Dataquest Insight: Web Hosting, North America, 2006-2012. This is an in-depth look at the colocation and hosting business, together with market forecasts and trends. (Investors may also want to look at the Invest Implications.)
Dataquest Insight: Content Delivery Networks, North America, 2006-2012. This is an in-depth look at the CDN market, segment-by-segment, with market forecasts and trends. (Investors may also want to look at the Invest Implications.)
You’ll need to be a Gartner subscriber (or purchase the individual document) in order to view these pieces.
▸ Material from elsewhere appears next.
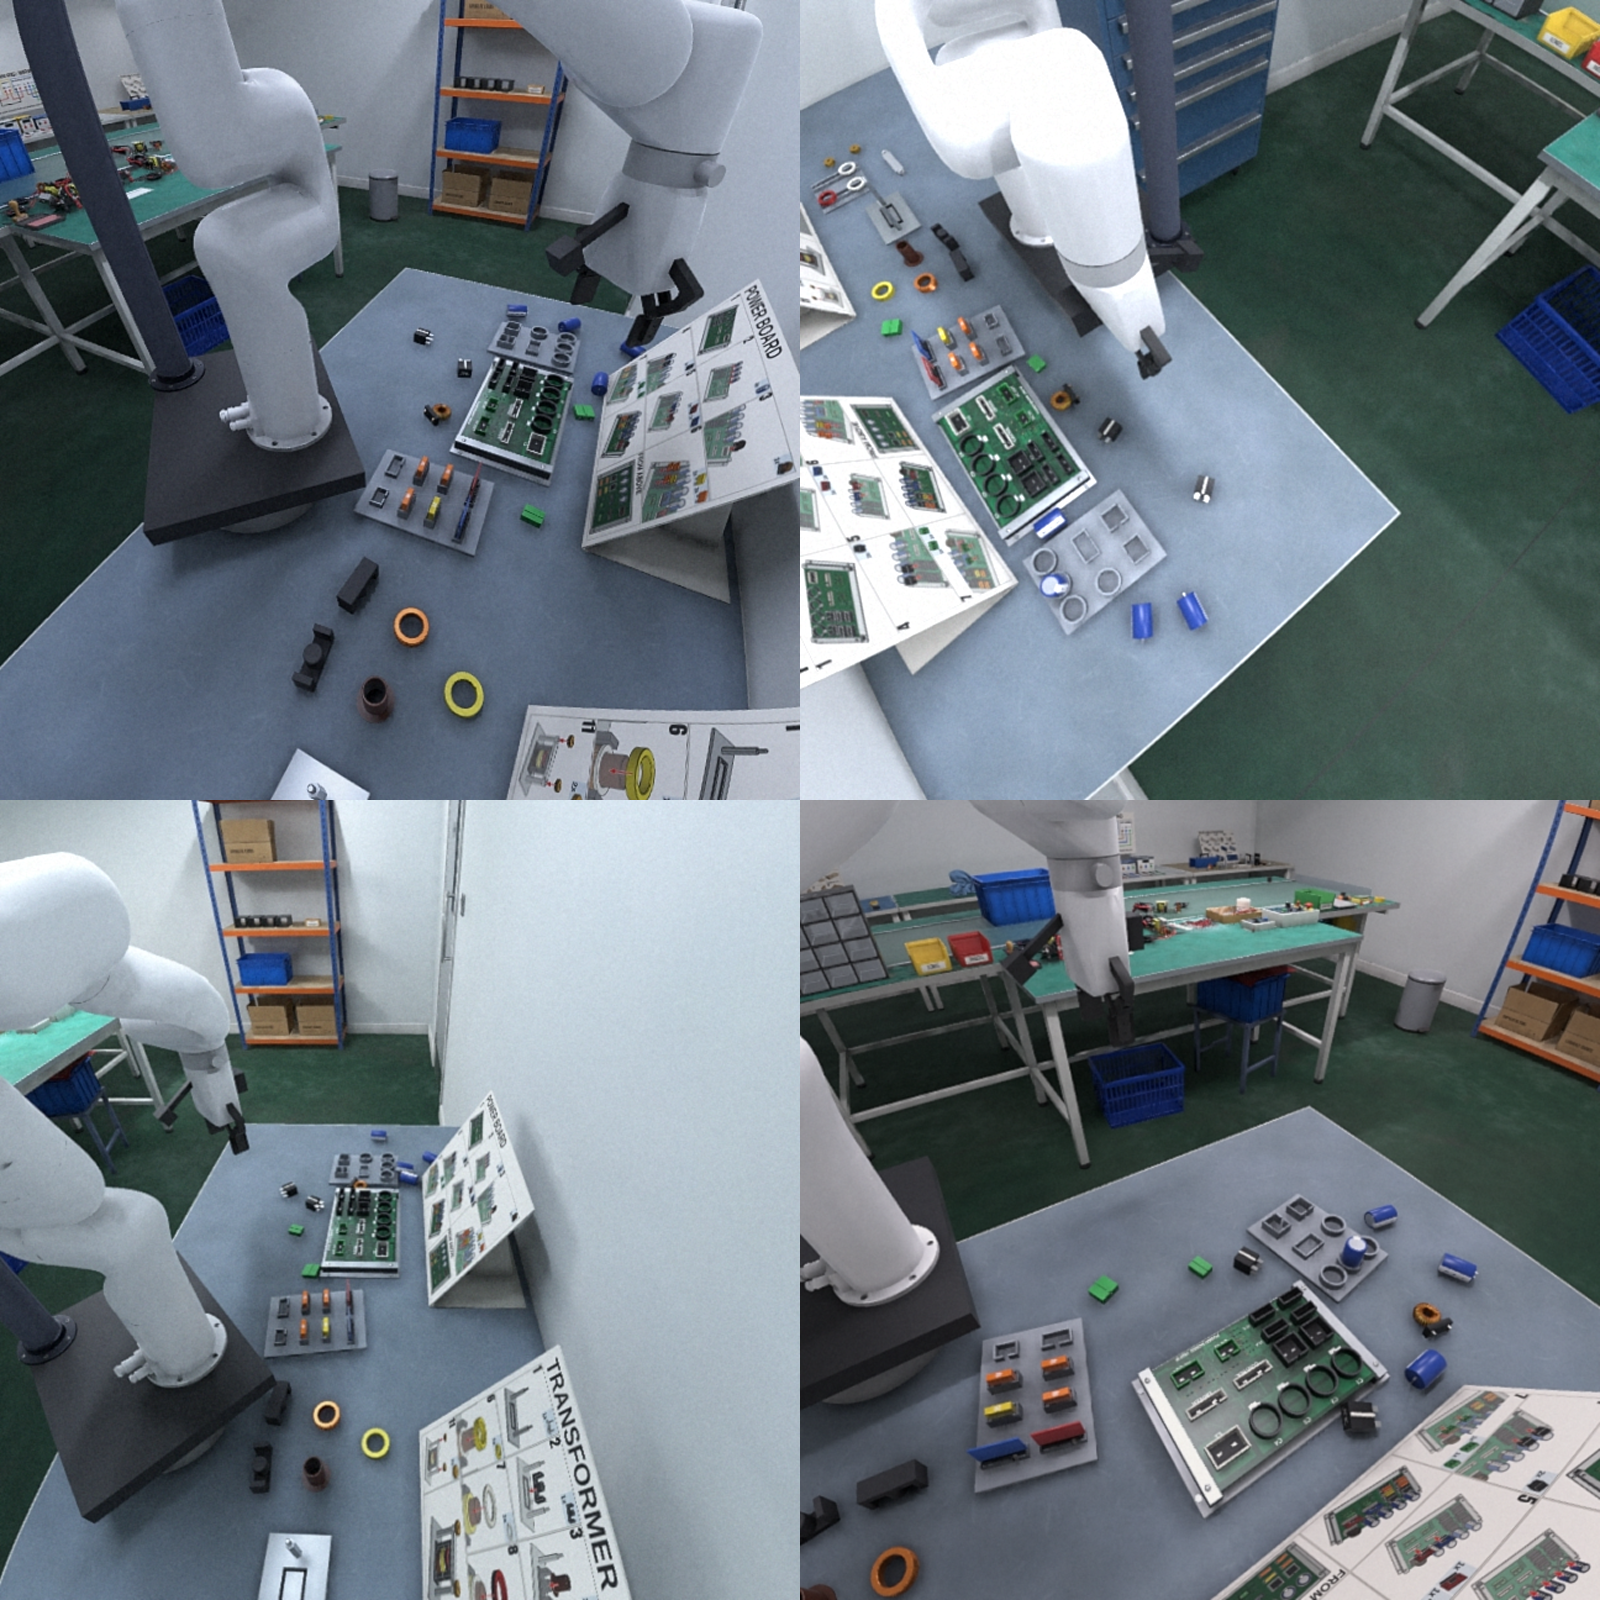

Upcoming research (for publication in the next month): A pricing guide for Web hosting and cloud infrastructure services; a classification scheme and service provider roadmap for cloud offerings; a toolkit for CDN requirements gathering and price estimation; a framework for gathering video requirements; and a CDN selection guide.
Quick takes: Comcast, Cogent, IronScale
Some quick takes on recent news:
Comcast P4P Results. Comcast is one of the ISPs working with hybrid-P2P CDN Pando Networks on a trial, and is showing better numbers than its competitors. The takeaway: Broadband ISPs are actively interested in P2P, CDN, and figuring out a way to monetize all of the video delivery they’re doing to their end-users.
Sprint Depeers Cogent (and Repeers). In this latest round of Cogent’s peering disputes, it’s arguing over a contract it signed with Sprint. The takeaway: Cogent is trying to keep its costs down, and is responsible for driving down bandwidth costs for everyone; its competitors are hitting back, rooted in the belief that Cogent is able to keep its prices low because it isn’t pulling its fair share of traffic carriage, which gets expressed in disputes over peering settlements.
IronScale Launches. RagingWire (a colo provider in Sacramento) has launched a managed hosting offering. Like SoftLayer, this is rapidly-provisioned dedicated servers and associated infrastructure, but unlike most of the competition in this space, it’s a managed solution. The takeaway: Like I wrote almost three years ago, it’s not about virtualization, it’s about flexibility. (“Beyond the Hype“: clients only, sorry.)